Short-term buyers are in charge but need to push spot USD/JPY above the Senkou Span A at 146.93 and cross the Kijun-Sen at 148.46 before it can break the last cycle high at 149.39, the daily high from August 15.

Conversely, a USD/JPY move below the Tenkan-Sen will expose the last low of the cycle, seen at 143.44, the lowest since August 26. The pair could extend its losses above this level and sellers could target August 5 to 141.69.

USD/JPY Price Action – Daily Chart

Frequently Asked Questions about the Japanese Yen

The Japanese Yen (JPY) is one of the most traded currencies in the world. Its value is largely determined by the performance of the Japanese economy, but more specifically by Bank of Japan policy, the difference between Japanese and US bond yields, or risk sentiment among traders, among other factors.

One of the Bank of Japan’s mandates is currency control, so its moves are key for the yen.
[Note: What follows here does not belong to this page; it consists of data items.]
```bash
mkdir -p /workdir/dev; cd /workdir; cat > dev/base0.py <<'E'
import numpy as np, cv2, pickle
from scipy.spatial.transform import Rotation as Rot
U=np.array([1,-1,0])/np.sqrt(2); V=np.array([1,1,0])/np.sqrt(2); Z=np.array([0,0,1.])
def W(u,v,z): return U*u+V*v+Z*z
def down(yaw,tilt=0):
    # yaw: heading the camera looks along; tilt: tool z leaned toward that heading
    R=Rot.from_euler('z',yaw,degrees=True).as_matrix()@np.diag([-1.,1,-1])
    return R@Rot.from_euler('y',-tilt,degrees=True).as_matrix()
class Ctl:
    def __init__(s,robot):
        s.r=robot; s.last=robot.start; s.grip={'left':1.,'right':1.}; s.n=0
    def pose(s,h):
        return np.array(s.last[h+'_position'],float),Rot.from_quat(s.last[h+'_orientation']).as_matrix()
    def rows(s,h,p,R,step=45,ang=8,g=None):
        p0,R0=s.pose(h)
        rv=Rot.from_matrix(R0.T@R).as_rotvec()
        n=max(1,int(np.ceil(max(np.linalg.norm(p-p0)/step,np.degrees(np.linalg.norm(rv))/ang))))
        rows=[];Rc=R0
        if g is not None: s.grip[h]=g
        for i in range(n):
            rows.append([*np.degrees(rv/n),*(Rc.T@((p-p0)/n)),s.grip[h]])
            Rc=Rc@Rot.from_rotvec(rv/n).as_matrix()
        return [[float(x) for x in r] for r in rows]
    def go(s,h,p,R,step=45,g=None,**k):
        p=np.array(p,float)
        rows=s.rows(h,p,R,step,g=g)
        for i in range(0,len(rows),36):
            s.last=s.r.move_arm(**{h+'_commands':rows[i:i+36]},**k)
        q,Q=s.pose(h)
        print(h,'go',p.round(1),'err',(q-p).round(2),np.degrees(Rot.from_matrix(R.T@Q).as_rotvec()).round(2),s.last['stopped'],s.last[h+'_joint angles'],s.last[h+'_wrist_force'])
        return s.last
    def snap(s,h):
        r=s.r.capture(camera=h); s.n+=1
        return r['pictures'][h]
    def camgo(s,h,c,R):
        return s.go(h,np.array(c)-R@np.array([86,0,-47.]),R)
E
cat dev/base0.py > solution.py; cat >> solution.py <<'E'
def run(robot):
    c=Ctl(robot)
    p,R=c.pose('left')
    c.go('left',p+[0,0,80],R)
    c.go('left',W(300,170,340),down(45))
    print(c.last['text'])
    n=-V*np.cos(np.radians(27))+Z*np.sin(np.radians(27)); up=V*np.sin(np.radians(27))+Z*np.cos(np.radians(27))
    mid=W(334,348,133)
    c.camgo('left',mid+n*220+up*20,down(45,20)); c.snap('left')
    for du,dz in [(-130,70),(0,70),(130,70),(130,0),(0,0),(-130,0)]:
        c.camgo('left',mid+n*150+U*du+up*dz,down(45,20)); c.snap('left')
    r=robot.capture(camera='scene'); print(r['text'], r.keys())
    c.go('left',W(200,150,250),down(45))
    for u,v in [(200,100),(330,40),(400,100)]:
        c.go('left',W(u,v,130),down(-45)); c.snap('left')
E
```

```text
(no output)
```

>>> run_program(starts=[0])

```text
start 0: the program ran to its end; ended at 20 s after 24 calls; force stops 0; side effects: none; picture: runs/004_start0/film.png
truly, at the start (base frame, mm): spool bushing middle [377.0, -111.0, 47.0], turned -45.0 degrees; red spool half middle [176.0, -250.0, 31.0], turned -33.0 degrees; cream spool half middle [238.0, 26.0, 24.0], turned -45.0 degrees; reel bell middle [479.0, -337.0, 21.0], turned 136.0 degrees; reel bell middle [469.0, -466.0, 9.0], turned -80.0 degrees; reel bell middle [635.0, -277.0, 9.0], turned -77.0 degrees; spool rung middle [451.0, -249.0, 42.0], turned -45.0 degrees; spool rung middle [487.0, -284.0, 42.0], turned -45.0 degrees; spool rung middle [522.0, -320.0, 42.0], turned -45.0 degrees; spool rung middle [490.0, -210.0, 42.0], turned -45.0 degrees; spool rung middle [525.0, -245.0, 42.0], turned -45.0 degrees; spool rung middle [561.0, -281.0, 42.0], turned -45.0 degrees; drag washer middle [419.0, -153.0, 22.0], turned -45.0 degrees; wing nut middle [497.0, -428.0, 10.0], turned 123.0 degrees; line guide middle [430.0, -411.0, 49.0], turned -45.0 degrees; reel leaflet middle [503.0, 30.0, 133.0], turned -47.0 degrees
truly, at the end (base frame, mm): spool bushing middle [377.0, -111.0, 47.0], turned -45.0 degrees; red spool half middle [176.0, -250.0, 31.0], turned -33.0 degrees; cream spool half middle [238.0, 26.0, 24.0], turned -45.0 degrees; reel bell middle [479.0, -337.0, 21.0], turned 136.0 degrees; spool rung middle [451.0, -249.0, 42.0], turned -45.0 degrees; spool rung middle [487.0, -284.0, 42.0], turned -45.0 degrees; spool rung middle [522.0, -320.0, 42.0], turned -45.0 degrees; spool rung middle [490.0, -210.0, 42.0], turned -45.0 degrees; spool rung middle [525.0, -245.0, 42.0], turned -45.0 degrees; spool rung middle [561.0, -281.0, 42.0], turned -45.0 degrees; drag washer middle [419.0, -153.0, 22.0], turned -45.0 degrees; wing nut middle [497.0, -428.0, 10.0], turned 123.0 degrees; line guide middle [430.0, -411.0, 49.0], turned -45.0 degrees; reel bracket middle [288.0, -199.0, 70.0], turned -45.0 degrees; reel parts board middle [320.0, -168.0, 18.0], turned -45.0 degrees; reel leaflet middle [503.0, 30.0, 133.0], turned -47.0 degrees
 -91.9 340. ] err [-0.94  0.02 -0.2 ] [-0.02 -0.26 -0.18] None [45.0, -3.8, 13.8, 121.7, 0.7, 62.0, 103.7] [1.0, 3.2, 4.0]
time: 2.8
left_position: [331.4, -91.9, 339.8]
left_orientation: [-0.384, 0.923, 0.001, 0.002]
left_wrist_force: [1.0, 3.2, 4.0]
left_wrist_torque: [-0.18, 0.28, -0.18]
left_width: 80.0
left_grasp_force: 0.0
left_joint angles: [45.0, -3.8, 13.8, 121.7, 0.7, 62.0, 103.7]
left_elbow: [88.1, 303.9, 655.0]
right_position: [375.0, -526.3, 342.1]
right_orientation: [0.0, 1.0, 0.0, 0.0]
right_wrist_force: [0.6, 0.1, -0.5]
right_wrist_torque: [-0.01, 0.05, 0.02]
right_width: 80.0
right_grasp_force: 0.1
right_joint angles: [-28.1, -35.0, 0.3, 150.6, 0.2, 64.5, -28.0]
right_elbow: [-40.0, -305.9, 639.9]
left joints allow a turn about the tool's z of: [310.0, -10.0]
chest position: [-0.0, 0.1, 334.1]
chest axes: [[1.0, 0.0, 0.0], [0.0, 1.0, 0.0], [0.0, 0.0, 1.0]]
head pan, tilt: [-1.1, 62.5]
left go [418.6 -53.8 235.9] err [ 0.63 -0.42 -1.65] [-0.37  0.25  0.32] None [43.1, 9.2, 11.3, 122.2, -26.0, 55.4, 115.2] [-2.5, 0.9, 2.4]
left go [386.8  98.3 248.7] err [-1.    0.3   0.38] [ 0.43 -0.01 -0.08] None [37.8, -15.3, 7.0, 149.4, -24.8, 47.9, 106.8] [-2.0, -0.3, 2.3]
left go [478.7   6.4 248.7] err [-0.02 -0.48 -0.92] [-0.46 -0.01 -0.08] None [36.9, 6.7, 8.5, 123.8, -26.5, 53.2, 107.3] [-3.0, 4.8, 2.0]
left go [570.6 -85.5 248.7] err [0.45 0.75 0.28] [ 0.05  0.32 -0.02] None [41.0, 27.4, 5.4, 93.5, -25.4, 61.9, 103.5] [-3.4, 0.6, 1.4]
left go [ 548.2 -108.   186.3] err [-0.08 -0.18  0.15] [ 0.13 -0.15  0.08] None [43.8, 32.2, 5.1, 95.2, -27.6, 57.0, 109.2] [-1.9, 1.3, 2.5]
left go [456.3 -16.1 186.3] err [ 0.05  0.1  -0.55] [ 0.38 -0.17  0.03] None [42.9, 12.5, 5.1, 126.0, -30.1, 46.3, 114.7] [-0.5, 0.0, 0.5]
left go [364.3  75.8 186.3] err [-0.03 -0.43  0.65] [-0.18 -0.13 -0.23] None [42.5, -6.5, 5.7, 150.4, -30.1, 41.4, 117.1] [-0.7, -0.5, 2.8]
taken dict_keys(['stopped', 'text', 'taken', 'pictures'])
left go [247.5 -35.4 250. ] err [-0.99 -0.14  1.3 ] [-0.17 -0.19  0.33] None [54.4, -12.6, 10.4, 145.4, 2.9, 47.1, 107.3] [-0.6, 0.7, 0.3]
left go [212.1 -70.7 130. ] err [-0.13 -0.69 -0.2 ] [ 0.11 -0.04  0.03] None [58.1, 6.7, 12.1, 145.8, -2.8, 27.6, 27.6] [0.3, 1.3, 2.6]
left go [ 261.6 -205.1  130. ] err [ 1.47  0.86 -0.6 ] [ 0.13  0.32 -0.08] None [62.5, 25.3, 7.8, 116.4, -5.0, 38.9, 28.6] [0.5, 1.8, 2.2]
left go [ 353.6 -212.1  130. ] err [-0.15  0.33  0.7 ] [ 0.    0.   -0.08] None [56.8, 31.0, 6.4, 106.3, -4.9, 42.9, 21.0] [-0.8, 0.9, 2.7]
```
The BoJ has intervened directly in currency markets on occasion, generally to depress the yen, although it refrains from doing so because of the political concerns of its main trading partners. The BoJ’s current ultra-loose monetary policy, based on massive stimulus to the economy, has caused the yen to depreciate against its major peers. This process has been exacerbated more recently by a widening policy divergence between the Bank of Japan and other major central banks, which have opted to raise interest rates sharply to combat decades-high levels of inflation.

The BoJ’s stance of sticking to ultra-loose monetary policy has led to increased policy divergence with other central banks, particularly the US Federal Reserve. This supports a widening of the spread between US and Japanese 10-year bonds, which favors the US dollar against the Japanese yen.

The Japanese yen is often seen as a safe investment. This means that during periods of market stress, investors are more likely to put their money into the Japanese currency due to its supposed reliability and stability. Troubled times are likely to strengthen the value of the yen against other currencies considered riskier to invest in.